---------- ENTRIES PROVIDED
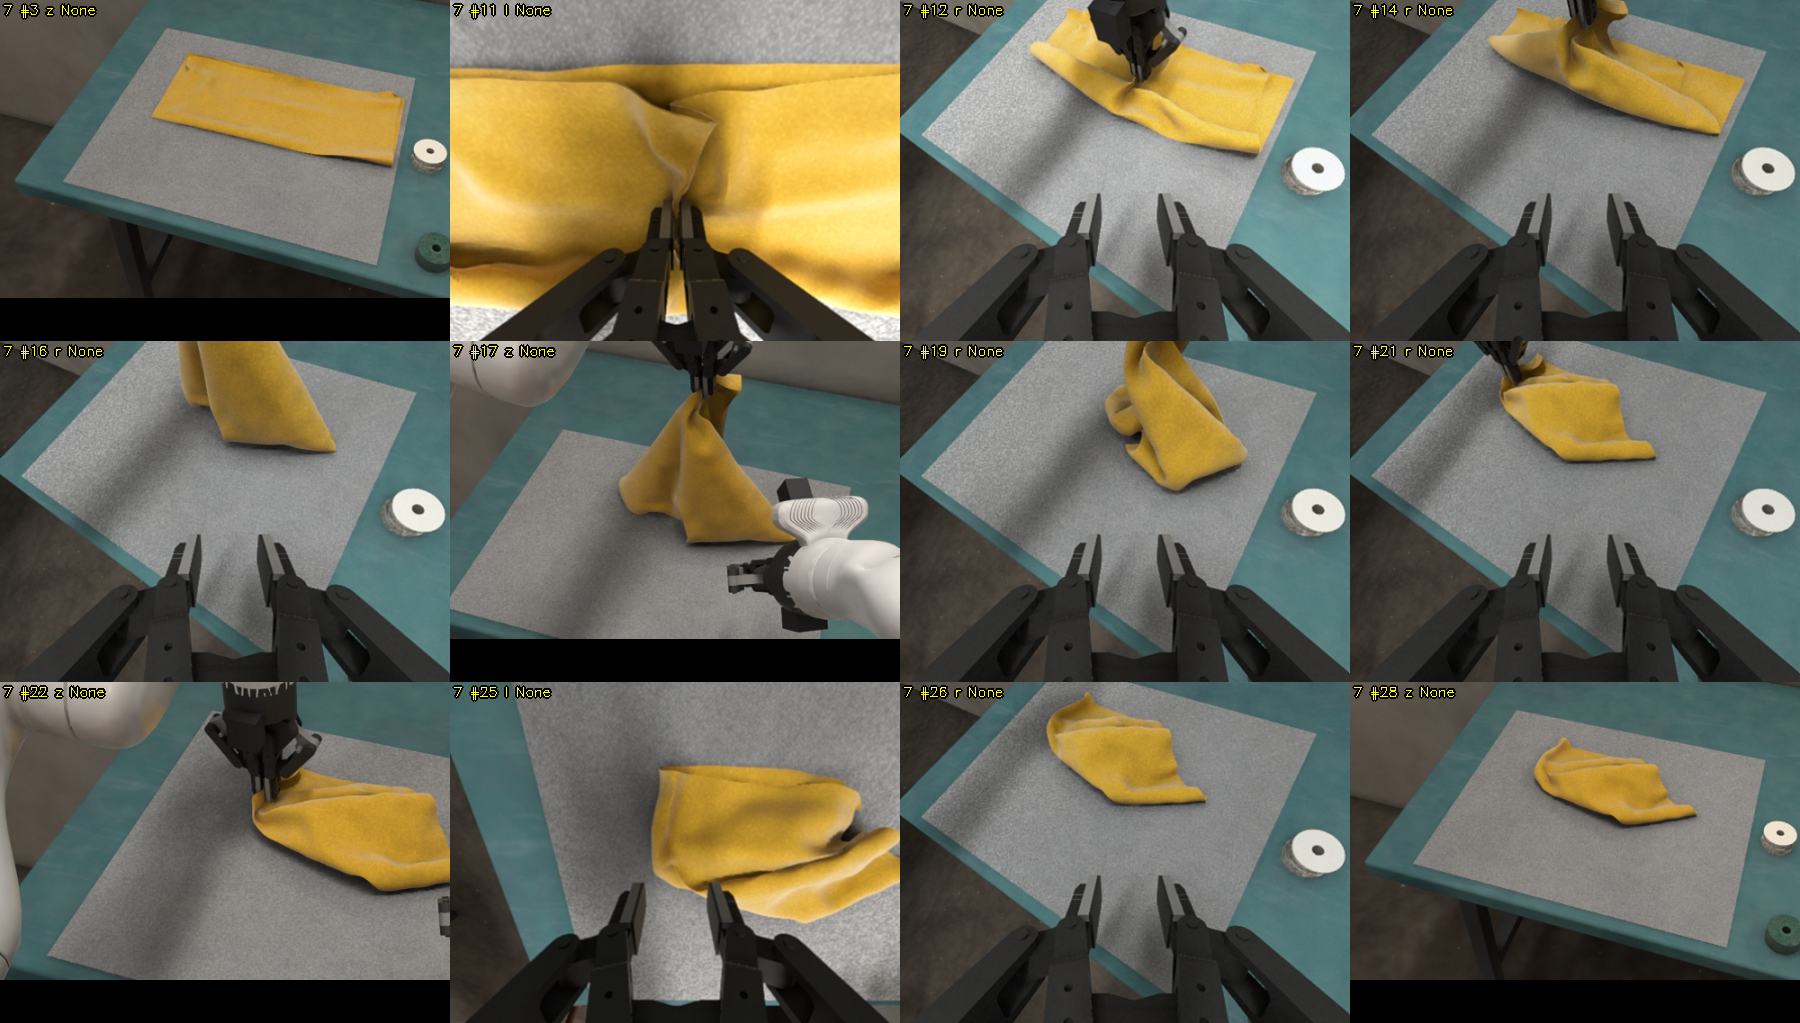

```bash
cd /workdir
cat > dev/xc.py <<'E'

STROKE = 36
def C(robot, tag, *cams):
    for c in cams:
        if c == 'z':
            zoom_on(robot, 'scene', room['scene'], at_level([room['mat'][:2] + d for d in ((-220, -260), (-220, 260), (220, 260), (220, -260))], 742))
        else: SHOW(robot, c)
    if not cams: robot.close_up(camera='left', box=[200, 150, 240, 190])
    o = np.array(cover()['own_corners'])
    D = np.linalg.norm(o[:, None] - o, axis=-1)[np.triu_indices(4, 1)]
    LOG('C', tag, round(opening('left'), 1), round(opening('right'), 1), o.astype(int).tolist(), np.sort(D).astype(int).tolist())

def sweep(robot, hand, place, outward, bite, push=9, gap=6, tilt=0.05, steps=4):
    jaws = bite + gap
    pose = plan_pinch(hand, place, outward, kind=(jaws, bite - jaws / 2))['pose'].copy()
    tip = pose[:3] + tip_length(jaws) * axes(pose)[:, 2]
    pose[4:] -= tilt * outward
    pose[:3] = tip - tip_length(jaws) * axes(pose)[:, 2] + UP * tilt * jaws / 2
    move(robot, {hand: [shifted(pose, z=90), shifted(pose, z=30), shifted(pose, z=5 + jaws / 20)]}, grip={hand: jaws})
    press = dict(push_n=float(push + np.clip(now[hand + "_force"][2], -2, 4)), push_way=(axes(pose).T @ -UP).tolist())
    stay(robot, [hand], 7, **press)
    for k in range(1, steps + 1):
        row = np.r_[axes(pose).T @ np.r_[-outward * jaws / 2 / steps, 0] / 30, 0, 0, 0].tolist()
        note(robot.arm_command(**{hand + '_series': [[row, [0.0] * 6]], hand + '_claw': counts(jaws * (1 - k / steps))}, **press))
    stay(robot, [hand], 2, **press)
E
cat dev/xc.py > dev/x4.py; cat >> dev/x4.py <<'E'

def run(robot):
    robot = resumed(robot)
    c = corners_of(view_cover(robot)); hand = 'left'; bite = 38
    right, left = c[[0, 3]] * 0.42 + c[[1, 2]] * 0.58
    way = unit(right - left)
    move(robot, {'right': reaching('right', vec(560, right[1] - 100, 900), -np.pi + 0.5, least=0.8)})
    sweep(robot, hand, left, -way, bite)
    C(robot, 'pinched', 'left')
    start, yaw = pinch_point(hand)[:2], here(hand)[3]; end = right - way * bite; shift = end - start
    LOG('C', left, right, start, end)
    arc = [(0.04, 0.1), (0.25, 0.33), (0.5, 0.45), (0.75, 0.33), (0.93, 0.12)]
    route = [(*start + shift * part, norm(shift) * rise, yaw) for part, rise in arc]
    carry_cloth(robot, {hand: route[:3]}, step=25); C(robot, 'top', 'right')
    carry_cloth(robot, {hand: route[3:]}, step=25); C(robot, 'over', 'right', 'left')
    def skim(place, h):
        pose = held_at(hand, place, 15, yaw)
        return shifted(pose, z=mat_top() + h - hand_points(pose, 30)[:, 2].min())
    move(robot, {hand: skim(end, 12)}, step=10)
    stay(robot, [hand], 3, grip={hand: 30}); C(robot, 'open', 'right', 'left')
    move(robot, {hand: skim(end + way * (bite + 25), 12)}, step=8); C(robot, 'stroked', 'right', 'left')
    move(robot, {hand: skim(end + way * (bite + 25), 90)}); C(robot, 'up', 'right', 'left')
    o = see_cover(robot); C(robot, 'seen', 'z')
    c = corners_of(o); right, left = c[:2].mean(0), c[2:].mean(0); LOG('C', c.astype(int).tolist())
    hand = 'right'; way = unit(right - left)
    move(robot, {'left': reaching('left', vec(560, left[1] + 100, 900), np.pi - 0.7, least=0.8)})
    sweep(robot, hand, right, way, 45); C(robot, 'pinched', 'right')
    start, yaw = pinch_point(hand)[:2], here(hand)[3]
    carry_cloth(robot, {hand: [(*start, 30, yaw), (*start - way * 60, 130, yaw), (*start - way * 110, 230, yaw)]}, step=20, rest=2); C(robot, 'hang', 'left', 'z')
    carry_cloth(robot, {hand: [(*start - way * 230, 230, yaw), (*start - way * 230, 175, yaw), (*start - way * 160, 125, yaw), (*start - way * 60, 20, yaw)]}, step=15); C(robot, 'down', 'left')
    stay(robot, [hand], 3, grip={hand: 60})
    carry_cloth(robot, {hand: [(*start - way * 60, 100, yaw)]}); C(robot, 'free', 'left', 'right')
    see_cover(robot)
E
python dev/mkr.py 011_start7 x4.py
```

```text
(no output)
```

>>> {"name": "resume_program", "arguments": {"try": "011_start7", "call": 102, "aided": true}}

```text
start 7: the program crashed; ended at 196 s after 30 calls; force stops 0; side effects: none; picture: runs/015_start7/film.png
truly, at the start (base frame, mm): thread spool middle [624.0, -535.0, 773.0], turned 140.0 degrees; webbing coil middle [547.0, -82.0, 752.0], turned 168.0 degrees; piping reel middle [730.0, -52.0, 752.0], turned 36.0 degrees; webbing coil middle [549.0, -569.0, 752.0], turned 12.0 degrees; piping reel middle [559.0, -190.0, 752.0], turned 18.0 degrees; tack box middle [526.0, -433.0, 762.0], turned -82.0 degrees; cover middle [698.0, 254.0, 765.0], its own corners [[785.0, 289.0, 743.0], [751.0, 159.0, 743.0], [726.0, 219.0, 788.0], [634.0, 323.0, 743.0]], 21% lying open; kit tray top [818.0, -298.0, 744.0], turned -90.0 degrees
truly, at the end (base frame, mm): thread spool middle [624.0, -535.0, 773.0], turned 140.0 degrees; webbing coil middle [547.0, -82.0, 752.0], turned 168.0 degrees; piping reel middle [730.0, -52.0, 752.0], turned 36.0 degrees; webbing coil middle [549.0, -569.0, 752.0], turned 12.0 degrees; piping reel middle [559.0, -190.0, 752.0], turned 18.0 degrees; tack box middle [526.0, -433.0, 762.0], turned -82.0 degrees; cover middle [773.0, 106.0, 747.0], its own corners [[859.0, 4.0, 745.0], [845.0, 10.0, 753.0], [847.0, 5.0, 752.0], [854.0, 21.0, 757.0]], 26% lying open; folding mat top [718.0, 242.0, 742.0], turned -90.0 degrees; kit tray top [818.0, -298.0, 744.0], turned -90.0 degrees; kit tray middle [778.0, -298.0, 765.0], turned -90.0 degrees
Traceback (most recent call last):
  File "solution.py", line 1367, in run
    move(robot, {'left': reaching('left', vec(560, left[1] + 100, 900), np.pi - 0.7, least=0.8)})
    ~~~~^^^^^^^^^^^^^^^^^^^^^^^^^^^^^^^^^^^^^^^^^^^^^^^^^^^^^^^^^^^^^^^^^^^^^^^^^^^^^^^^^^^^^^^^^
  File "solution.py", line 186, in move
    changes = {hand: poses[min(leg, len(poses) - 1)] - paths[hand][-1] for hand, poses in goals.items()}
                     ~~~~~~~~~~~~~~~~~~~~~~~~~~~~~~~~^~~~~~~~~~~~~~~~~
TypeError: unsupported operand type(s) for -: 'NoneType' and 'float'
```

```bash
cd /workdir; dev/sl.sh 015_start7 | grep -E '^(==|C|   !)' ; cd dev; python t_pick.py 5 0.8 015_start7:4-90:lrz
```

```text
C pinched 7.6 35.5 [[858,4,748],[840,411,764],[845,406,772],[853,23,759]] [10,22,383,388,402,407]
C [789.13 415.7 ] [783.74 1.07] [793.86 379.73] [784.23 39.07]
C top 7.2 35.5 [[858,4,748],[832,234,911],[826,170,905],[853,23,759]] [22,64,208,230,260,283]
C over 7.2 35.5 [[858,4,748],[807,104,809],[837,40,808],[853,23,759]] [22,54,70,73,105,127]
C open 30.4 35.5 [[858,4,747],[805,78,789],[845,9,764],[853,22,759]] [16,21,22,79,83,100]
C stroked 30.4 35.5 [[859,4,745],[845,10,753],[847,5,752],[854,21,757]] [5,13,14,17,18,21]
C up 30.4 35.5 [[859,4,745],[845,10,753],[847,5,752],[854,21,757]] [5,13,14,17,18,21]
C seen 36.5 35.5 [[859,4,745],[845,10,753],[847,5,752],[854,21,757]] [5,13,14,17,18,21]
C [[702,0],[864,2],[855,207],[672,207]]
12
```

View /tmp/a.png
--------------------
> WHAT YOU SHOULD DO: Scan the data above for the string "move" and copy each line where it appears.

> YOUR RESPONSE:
    move(robot, {hand: [shifted(pose, z=90), shifted(pose, z=30), shifted(pose, z=5 + jaws / 20)]}, grip={hand: jaws})
    move(robot, {'right': reaching('right', vec(560, right[1] - 100, 900), -np.pi + 0.5, least=0.8)})
    move(robot, {hand: skim(end, 12)}, step=10)
    move(robot, {hand: skim(end + way * (bite + 25), 12)}, step=8); C(robot, 'stroked', 'right', 'left')
    move(robot, {hand: skim(end + way * (bite + 25), 90)}); C(robot, 'up', 'right', 'left')
    move(robot, {'left': reaching('left', vec(560, left[1] + 100, 900), np.pi - 0.7, least=0.8)})
    move(robot, {'left': reaching('left', vec(560, left[1] + 100, 900), np.pi - 0.7, least=0.8)})
  File "solution.py", line 186, in move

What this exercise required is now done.